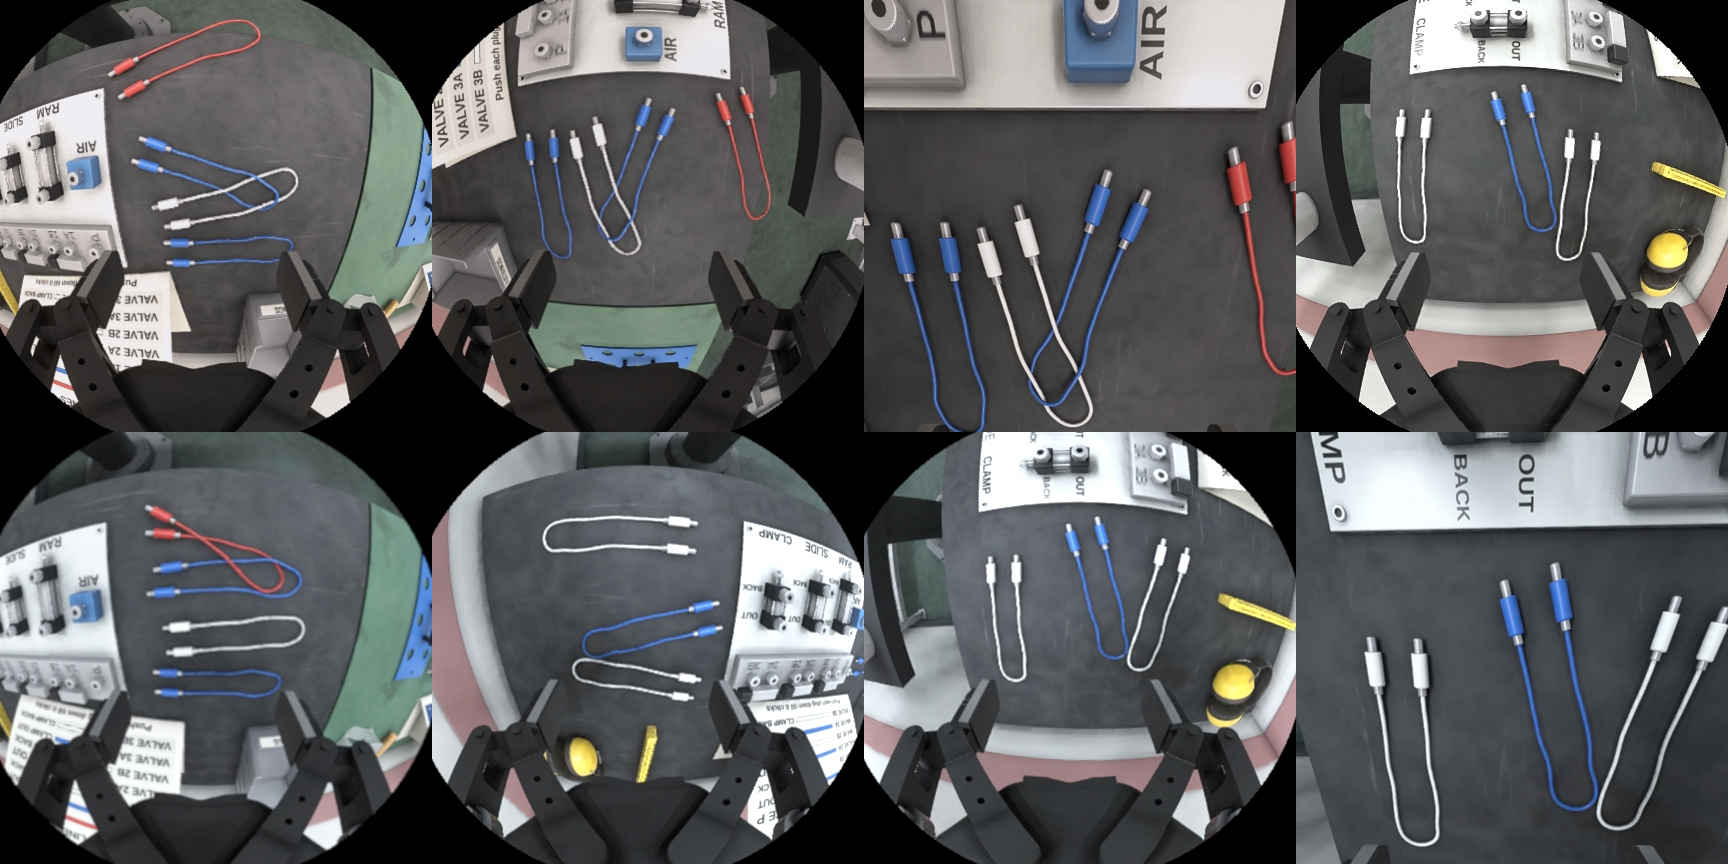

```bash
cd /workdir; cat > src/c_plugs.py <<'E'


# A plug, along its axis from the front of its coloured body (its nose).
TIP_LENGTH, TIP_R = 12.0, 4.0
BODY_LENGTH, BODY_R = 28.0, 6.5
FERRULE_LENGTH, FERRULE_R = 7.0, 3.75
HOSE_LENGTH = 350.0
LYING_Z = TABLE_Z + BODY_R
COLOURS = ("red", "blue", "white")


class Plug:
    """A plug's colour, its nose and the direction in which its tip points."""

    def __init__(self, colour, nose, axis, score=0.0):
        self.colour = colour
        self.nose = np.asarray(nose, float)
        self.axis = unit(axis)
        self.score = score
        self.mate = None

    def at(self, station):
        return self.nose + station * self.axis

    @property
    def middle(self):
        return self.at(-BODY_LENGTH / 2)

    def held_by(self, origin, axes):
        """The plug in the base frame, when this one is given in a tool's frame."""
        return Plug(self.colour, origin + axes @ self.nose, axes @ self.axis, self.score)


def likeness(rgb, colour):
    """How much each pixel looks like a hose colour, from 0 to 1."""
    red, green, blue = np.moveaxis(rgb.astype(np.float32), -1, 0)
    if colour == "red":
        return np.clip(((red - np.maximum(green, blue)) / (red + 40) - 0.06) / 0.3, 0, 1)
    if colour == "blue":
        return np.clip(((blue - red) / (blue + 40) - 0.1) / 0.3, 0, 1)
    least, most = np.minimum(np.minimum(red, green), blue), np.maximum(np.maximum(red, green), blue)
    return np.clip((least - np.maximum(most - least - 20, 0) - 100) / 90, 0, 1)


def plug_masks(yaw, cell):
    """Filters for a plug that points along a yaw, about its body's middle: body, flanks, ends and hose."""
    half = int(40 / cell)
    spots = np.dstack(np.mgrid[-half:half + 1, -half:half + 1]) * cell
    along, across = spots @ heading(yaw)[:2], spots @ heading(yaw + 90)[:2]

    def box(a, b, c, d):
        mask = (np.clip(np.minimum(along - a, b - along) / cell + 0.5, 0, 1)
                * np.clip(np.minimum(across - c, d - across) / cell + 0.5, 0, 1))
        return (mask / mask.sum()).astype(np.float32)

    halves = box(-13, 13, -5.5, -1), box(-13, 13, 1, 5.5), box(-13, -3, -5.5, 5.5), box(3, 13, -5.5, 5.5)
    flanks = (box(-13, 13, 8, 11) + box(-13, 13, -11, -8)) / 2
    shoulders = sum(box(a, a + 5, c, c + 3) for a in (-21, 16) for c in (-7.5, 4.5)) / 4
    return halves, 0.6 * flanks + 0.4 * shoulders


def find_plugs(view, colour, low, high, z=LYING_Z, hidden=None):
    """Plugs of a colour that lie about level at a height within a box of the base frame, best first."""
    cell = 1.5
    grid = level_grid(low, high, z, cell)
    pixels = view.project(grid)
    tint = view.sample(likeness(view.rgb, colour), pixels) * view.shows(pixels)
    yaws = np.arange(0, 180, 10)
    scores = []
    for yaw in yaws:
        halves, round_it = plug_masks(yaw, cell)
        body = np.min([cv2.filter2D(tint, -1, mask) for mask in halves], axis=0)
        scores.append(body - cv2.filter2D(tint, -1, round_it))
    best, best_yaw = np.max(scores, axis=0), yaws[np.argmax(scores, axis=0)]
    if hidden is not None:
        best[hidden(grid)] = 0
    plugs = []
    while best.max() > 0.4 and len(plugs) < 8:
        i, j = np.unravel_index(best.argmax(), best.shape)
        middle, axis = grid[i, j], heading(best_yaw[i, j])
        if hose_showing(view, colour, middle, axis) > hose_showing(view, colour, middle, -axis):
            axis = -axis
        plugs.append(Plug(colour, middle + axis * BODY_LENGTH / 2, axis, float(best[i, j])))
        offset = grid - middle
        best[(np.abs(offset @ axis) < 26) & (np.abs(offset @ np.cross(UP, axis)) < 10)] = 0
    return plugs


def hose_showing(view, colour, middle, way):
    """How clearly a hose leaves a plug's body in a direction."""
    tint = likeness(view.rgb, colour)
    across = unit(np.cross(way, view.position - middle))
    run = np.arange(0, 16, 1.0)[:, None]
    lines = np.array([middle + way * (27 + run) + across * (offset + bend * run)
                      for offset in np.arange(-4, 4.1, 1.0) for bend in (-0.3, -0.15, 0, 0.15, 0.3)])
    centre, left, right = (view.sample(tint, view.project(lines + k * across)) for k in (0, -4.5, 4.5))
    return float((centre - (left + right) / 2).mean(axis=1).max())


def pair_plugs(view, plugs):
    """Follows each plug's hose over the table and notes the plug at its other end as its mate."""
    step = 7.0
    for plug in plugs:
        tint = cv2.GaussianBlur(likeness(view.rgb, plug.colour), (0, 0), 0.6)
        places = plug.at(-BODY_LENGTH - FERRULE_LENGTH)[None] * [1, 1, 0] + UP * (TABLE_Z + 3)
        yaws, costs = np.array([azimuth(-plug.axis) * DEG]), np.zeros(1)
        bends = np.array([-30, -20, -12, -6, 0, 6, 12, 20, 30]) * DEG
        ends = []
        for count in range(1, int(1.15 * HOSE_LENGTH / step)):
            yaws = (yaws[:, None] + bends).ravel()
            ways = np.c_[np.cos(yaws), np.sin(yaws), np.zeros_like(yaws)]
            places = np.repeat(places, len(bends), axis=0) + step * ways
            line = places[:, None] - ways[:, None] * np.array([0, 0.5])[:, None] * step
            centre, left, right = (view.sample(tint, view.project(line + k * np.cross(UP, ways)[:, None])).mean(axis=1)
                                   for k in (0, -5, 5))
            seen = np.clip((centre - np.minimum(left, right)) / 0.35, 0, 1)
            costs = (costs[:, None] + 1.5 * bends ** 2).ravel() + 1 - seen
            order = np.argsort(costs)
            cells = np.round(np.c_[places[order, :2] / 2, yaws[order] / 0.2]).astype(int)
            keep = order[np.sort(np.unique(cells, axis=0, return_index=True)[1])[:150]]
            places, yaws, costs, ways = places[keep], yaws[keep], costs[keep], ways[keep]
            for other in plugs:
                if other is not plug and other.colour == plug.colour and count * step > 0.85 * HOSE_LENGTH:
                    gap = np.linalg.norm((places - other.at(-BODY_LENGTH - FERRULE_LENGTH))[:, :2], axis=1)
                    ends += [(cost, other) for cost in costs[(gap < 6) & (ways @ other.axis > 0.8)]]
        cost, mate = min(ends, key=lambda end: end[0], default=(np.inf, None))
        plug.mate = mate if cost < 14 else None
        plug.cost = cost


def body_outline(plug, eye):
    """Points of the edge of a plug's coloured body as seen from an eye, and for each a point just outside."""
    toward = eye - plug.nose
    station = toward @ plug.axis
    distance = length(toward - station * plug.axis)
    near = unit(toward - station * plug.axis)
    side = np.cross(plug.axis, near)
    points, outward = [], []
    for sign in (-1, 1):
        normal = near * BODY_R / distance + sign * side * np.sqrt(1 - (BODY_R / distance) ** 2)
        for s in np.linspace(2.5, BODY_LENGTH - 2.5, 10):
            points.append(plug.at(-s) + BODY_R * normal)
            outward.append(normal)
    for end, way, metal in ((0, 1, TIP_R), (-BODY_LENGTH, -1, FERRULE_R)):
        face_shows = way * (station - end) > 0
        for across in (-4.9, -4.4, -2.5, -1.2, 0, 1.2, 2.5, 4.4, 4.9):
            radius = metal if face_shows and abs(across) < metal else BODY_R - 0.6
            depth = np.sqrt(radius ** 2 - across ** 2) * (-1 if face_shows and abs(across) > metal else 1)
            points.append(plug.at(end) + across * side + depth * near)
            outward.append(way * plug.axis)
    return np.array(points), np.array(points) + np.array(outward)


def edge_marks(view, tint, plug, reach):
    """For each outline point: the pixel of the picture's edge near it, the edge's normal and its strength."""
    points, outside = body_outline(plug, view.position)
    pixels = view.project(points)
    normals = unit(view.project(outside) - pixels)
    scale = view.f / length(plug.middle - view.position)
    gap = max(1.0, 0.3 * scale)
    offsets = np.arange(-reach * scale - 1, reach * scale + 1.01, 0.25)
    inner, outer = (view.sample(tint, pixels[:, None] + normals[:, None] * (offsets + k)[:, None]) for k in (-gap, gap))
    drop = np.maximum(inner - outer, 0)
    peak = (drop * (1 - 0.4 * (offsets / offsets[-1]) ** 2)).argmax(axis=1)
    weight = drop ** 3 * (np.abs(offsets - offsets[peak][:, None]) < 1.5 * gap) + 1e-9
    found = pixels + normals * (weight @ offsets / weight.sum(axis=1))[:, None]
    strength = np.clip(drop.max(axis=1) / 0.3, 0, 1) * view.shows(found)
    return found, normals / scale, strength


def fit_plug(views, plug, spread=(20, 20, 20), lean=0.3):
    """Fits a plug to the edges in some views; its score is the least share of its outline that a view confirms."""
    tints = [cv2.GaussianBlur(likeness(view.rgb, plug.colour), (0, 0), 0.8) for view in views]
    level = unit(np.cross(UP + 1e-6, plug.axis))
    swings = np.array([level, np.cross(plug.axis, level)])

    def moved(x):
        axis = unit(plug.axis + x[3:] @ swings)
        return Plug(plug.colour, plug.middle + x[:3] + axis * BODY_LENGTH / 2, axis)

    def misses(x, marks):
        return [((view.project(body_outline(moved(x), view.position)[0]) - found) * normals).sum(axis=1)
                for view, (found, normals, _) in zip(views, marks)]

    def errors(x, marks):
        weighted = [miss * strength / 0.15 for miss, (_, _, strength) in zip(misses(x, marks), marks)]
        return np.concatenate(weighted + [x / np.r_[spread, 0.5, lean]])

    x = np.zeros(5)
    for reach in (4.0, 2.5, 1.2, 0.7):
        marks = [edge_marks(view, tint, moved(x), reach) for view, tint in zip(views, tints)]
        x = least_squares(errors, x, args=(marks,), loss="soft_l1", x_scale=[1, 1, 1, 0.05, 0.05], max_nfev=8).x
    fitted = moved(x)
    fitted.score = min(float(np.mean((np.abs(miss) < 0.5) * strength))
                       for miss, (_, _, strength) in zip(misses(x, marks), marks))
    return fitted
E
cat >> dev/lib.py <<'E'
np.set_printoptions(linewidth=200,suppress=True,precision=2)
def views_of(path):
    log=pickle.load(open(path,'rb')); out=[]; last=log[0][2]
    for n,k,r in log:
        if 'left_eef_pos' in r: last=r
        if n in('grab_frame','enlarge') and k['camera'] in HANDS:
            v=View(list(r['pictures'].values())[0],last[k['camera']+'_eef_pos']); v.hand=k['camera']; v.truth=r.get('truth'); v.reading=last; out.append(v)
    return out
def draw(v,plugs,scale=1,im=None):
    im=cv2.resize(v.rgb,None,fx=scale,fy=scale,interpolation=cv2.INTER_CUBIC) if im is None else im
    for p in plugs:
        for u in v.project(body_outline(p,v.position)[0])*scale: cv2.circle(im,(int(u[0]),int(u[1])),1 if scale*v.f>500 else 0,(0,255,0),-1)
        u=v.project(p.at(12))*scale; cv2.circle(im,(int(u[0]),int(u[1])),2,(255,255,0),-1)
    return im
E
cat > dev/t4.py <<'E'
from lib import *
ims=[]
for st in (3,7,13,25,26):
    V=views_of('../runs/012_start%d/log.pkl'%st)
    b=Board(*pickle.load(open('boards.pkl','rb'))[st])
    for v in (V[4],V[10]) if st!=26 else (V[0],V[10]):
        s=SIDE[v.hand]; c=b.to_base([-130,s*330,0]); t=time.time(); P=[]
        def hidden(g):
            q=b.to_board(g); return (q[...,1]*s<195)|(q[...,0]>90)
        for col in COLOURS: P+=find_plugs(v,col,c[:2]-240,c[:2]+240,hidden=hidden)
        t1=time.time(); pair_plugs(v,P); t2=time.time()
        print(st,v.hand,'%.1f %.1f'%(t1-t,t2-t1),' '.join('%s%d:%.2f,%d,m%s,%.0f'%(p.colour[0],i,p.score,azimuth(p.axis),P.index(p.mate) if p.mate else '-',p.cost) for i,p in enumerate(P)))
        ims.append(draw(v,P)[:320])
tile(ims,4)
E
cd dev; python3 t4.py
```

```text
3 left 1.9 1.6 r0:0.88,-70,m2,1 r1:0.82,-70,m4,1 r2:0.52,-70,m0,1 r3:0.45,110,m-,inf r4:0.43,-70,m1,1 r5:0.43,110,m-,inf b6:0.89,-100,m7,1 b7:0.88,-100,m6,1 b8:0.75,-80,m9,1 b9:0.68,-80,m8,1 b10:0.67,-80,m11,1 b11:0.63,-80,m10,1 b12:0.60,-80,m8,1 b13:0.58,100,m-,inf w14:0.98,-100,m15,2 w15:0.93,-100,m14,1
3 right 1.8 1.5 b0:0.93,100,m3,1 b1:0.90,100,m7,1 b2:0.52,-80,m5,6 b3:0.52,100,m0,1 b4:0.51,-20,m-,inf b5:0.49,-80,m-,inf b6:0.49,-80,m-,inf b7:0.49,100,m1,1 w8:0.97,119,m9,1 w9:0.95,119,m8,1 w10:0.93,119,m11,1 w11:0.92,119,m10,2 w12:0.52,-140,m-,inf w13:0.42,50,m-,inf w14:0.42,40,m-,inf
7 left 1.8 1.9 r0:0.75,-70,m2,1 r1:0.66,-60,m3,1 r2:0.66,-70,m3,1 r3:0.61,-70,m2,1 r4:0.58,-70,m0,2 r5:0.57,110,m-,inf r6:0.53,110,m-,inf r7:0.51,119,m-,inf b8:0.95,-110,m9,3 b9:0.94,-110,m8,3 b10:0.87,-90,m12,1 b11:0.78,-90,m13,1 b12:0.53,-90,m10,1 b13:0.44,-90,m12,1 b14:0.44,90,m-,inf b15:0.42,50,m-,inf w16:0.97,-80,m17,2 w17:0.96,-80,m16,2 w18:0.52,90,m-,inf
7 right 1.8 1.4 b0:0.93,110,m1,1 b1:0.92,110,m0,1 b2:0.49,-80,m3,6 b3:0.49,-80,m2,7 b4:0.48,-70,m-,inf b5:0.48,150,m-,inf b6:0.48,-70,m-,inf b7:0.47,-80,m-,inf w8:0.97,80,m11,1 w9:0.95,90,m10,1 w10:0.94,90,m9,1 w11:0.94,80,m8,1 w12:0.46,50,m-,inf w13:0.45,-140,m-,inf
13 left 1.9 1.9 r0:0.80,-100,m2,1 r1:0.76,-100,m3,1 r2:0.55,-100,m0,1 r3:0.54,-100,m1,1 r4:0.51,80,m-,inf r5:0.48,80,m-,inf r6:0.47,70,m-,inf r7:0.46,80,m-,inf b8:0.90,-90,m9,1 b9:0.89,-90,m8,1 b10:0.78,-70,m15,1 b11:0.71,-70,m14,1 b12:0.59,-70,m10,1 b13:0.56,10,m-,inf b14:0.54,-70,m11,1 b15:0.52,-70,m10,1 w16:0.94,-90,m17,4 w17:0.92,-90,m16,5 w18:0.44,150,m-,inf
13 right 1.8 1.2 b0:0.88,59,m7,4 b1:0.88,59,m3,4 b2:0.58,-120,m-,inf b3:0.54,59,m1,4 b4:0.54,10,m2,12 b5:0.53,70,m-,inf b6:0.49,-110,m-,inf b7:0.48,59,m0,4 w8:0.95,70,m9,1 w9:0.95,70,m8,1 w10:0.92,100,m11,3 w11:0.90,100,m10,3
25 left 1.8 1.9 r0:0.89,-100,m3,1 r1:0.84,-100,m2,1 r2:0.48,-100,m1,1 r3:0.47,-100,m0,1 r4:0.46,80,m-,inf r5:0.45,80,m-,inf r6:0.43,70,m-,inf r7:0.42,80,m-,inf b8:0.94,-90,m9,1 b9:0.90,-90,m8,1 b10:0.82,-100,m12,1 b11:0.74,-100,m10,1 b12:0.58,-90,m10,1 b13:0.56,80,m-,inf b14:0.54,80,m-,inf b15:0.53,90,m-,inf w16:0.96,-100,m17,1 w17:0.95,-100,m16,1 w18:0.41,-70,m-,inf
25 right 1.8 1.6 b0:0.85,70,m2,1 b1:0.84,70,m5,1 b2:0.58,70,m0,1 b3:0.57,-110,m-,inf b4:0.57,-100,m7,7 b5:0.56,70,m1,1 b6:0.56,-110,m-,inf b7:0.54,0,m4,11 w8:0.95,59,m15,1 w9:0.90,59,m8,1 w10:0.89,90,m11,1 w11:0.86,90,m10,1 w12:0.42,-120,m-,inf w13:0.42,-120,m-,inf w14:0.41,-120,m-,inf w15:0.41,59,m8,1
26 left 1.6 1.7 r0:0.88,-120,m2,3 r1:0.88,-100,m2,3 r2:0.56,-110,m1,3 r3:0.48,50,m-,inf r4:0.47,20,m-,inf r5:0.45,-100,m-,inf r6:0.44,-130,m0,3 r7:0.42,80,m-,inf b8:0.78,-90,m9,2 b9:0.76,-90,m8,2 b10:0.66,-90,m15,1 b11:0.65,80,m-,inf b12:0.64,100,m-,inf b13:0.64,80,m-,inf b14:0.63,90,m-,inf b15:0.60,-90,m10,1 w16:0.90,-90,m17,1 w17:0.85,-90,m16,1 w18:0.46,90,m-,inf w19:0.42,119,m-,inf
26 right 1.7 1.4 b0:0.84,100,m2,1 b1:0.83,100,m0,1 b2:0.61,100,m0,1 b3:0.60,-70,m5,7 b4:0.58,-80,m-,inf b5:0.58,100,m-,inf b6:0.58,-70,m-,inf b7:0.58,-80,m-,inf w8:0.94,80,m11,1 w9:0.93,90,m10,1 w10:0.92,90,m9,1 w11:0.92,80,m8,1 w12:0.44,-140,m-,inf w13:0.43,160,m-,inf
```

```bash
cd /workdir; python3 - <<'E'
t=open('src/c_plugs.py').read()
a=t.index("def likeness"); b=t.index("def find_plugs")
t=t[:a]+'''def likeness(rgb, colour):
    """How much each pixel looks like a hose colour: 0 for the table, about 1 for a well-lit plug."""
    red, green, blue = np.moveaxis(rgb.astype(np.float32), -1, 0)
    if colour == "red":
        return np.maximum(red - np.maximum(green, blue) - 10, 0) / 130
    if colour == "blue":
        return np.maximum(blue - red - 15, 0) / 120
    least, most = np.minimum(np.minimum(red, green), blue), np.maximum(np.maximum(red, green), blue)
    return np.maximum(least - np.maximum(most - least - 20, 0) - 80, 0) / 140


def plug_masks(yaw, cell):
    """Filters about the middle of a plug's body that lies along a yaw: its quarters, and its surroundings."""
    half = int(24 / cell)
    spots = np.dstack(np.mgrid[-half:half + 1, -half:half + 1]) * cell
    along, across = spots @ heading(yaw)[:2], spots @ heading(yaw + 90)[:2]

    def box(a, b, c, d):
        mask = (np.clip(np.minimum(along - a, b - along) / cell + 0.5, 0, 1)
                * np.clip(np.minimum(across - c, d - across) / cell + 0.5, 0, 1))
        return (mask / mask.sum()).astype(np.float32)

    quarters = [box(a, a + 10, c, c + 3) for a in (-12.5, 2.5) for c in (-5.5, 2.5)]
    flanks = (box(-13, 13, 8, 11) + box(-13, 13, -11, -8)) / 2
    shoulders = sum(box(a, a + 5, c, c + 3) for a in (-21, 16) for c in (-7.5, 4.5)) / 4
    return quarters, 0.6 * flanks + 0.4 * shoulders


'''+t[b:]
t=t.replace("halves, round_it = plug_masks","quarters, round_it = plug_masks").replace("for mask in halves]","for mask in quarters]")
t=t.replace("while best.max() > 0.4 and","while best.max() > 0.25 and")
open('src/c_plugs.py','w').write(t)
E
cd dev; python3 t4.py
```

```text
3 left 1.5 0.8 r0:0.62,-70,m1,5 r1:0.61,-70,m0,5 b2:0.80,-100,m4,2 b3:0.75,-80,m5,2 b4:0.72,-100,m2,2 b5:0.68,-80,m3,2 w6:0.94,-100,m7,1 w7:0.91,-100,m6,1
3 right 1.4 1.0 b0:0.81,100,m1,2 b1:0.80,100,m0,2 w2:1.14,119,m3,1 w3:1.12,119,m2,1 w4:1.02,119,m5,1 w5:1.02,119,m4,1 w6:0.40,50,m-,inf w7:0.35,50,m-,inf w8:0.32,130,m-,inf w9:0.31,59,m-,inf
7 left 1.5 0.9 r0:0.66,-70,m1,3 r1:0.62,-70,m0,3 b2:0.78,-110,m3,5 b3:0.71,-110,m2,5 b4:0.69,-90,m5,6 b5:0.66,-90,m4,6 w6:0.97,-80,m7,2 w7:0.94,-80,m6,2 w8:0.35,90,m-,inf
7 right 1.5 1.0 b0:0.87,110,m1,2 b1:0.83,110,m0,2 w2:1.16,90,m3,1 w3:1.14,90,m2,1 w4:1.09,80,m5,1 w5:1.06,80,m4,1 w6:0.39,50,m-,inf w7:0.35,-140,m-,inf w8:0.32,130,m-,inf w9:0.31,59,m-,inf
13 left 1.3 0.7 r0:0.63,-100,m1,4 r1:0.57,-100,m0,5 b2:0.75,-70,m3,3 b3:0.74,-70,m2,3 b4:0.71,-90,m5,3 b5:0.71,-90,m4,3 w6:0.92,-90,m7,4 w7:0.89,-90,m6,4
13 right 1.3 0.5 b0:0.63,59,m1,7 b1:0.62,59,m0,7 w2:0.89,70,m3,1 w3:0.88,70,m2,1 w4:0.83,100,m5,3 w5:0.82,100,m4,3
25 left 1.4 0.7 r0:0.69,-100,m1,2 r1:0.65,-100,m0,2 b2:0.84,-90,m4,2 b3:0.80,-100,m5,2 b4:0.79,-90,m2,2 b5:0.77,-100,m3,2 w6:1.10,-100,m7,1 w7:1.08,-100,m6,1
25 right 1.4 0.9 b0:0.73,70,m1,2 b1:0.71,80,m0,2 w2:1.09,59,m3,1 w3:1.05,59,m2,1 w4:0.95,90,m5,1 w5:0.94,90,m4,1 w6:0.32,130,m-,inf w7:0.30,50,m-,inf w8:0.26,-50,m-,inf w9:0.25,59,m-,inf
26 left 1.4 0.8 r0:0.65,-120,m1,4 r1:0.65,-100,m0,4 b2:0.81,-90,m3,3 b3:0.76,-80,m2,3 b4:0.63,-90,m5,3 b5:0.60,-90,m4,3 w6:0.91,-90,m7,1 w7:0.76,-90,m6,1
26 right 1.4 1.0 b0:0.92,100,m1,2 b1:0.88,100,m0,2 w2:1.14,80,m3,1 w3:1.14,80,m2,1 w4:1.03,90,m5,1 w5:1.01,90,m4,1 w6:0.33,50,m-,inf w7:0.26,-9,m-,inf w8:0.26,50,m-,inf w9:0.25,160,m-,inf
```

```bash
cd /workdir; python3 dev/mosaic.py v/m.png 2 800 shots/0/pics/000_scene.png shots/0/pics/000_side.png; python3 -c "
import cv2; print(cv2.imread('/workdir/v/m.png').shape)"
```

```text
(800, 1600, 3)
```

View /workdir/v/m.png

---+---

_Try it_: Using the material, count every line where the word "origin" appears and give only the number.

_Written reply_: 2